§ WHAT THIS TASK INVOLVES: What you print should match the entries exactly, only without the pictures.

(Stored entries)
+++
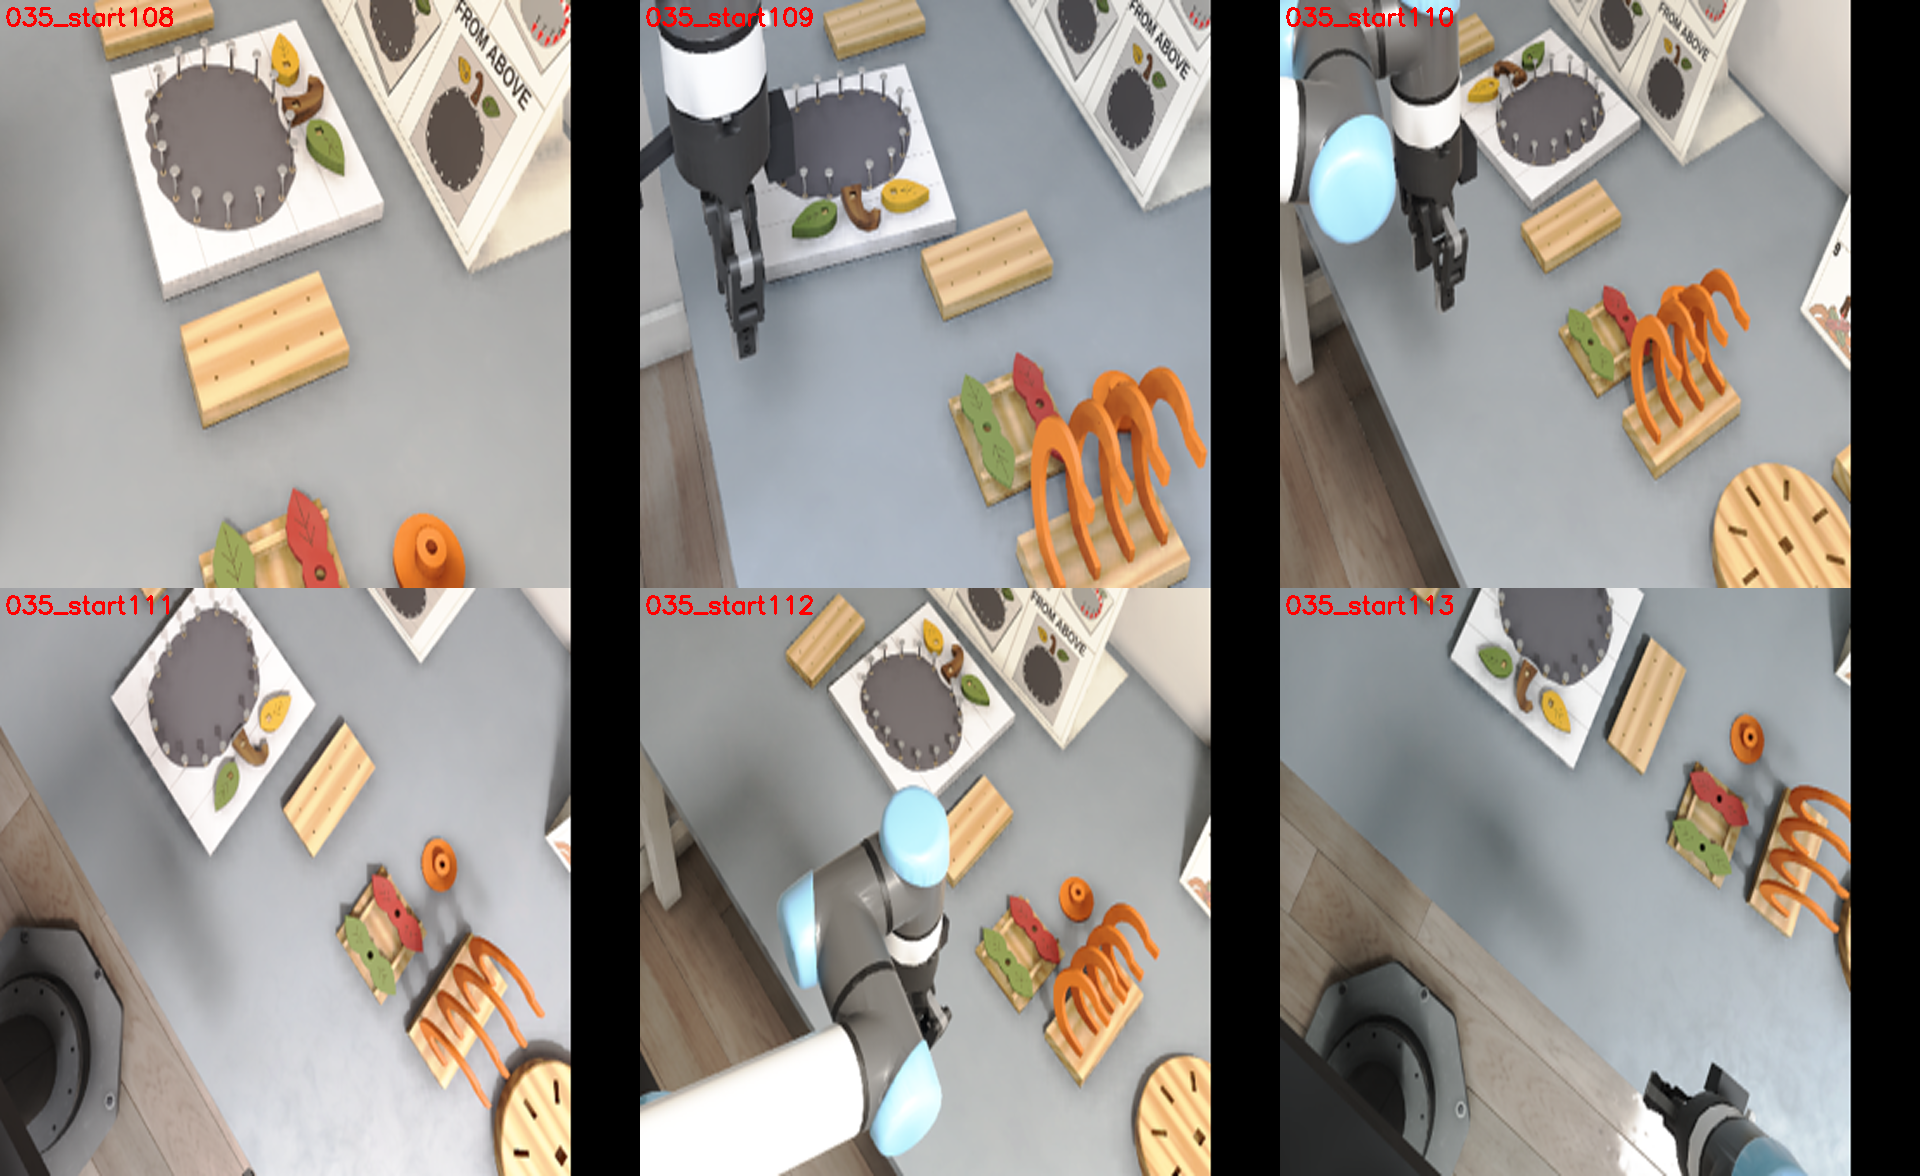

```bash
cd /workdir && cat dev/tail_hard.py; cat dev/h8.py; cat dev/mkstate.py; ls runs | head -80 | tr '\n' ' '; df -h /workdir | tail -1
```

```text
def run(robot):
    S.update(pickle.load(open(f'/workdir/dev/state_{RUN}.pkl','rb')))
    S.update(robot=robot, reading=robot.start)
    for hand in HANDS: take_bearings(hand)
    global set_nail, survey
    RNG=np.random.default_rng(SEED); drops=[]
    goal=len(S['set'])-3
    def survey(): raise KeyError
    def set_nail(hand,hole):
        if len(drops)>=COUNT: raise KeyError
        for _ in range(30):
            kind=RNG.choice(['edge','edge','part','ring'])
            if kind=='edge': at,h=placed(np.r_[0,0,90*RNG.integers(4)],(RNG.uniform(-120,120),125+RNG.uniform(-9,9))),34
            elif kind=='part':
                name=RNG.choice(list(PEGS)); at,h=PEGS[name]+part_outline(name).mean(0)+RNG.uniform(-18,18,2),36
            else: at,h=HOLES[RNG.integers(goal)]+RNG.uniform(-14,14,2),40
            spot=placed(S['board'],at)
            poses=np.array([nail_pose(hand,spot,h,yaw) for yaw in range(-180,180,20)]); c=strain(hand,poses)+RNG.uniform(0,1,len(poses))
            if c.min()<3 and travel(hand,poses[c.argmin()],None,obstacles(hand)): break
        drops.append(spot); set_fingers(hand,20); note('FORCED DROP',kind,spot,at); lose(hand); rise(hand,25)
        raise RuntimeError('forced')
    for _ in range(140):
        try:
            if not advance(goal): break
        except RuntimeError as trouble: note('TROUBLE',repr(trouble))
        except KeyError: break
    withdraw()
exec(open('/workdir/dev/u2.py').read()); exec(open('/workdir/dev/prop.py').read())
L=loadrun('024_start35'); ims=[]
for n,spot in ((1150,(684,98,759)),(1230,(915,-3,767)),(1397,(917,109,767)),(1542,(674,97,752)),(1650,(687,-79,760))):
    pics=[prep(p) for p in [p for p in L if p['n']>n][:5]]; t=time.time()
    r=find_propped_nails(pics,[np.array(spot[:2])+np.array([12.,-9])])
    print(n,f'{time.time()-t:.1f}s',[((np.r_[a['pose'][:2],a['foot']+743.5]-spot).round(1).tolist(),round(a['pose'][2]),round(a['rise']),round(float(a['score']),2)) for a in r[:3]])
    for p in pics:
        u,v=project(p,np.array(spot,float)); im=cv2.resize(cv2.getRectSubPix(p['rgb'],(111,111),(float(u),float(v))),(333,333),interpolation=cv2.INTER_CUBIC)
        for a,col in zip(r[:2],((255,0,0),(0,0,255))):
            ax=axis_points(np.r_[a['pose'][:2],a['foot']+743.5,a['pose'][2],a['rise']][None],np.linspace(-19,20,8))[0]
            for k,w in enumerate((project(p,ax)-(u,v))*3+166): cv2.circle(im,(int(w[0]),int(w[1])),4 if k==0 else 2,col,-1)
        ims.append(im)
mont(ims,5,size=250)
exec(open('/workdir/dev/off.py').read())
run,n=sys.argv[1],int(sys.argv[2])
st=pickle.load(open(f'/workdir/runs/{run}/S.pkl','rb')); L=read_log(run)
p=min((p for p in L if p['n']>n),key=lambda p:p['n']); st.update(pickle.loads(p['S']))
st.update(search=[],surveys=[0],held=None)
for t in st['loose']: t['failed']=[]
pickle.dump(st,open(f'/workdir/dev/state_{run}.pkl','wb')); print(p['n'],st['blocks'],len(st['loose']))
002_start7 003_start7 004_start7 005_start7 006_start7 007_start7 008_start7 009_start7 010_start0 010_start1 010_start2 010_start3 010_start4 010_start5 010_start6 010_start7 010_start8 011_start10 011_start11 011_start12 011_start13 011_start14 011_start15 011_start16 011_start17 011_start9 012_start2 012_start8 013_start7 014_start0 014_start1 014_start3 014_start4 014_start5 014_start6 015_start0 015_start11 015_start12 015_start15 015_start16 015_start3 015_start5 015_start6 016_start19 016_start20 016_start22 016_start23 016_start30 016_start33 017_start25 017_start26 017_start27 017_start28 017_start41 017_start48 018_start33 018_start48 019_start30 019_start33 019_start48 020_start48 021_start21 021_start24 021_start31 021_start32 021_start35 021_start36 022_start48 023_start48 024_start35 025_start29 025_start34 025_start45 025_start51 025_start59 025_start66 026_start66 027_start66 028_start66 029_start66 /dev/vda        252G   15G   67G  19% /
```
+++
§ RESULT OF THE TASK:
```bash
cd /workdir && cat dev/tail_hard.py; cat dev/h8.py; cat dev/mkstate.py; ls runs | head -80 | tr '\n' ' '; df -h /workdir | tail -1
```

```text
def run(robot):
    S.update(pickle.load(open(f'/workdir/dev/state_{RUN}.pkl','rb')))
    S.update(robot=robot, reading=robot.start)
    for hand in HANDS: take_bearings(hand)
    global set_nail, survey
    RNG=np.random.default_rng(SEED); drops=[]
    goal=len(S['set'])-3
    def survey(): raise KeyError
    def set_nail(hand,hole):
        if len(drops)>=COUNT: raise KeyError
        for _ in range(30):
            kind=RNG.choice(['edge','edge','part','ring'])
            if kind=='edge': at,h=placed(np.r_[0,0,90*RNG.integers(4)],(RNG.uniform(-120,120),125+RNG.uniform(-9,9))),34
            elif kind=='part':
                name=RNG.choice(list(PEGS)); at,h=PEGS[name]+part_outline(name).mean(0)+RNG.uniform(-18,18,2),36
            else: at,h=HOLES[RNG.integers(goal)]+RNG.uniform(-14,14,2),40
            spot=placed(S['board'],at)
            poses=np.array([nail_pose(hand,spot,h,yaw) for yaw in range(-180,180,20)]); c=strain(hand,poses)+RNG.uniform(0,1,len(poses))
            if c.min()<3 and travel(hand,poses[c.argmin()],None,obstacles(hand)): break
        drops.append(spot); set_fingers(hand,20); note('FORCED DROP',kind,spot,at); lose(hand); rise(hand,25)
        raise RuntimeError('forced')
    for _ in range(140):
        try:
            if not advance(goal): break
        except RuntimeError as trouble: note('TROUBLE',repr(trouble))
        except KeyError: break
    withdraw()
exec(open('/workdir/dev/u2.py').read()); exec(open('/workdir/dev/prop.py').read())
L=loadrun('024_start35'); ims=[]
for n,spot in ((1150,(684,98,759)),(1230,(915,-3,767)),(1397,(917,109,767)),(1542,(674,97,752)),(1650,(687,-79,760))):
    pics=[prep(p) for p in [p for p in L if p['n']>n][:5]]; t=time.time()
    r=find_propped_nails(pics,[np.array(spot[:2])+np.array([12.,-9])])
    print(n,f'{time.time()-t:.1f}s',[((np.r_[a['pose'][:2],a['foot']+743.5]-spot).round(1).tolist(),round(a['pose'][2]),round(a['rise']),round(float(a['score']),2)) for a in r[:3]])
    for p in pics:
        u,v=project(p,np.array(spot,float)); im=cv2.resize(cv2.getRectSubPix(p['rgb'],(111,111),(float(u),float(v))),(333,333),interpolation=cv2.INTER_CUBIC)
        for a,col in zip(r[:2],((255,0,0),(0,0,255))):
            ax=axis_points(np.r_[a['pose'][:2],a['foot']+743.5,a['pose'][2],a['rise']][None],np.linspace(-19,20,8))[0]
            for k,w in enumerate((project(p,ax)-(u,v))*3+166): cv2.circle(im,(int(w[0]),int(w[1])),4 if k==0 else 2,col,-1)
        ims.append(im)
mont(ims,5,size=250)
exec(open('/workdir/dev/off.py').read())
run,n=sys.argv[1],int(sys.argv[2])
st=pickle.load(open(f'/workdir/runs/{run}/S.pkl','rb')); L=read_log(run)
p=min((p for p in L if p['n']>n),key=lambda p:p['n']); st.update(pickle.loads(p['S']))
st.update(search=[],surveys=[0],held=None)
for t in st['loose']: t['failed']=[]
pickle.dump(st,open(f'/workdir/dev/state_{run}.pkl','wb')); print(p['n'],st['blocks'],len(st['loose']))
002_start7 003_start7 004_start7 005_start7 006_start7 007_start7 008_start7 009_start7 010_start0 010_start1 010_start2 010_start3 010_start4 010_start5 010_start6 010_start7 010_start8 011_start10 011_start11 011_start12 011_start13 011_start14 011_start15 011_start16 011_start17 011_start9 012_start2 012_start8 013_start7 014_start0 014_start1 014_start3 014_start4 014_start5 014_start6 015_start0 015_start11 015_start12 015_start15 015_start16 015_start3 015_start5 015_start6 016_start19 016_start20 016_start22 016_start23 016_start30 016_start33 017_start25 017_start26 017_start27 017_start28 017_start41 017_start48 018_start33 018_start48 019_start30 019_start33 019_start48 020_start48 021_start21 021_start24 021_start31 021_start32 021_start35 021_start36 022_start48 023_start48 024_start35 025_start29 025_start34 025_start45 025_start51 025_start59 025_start66 026_start66 027_start66 028_start66 029_start66 /dev/vda        252G   15G   67G  19% /
```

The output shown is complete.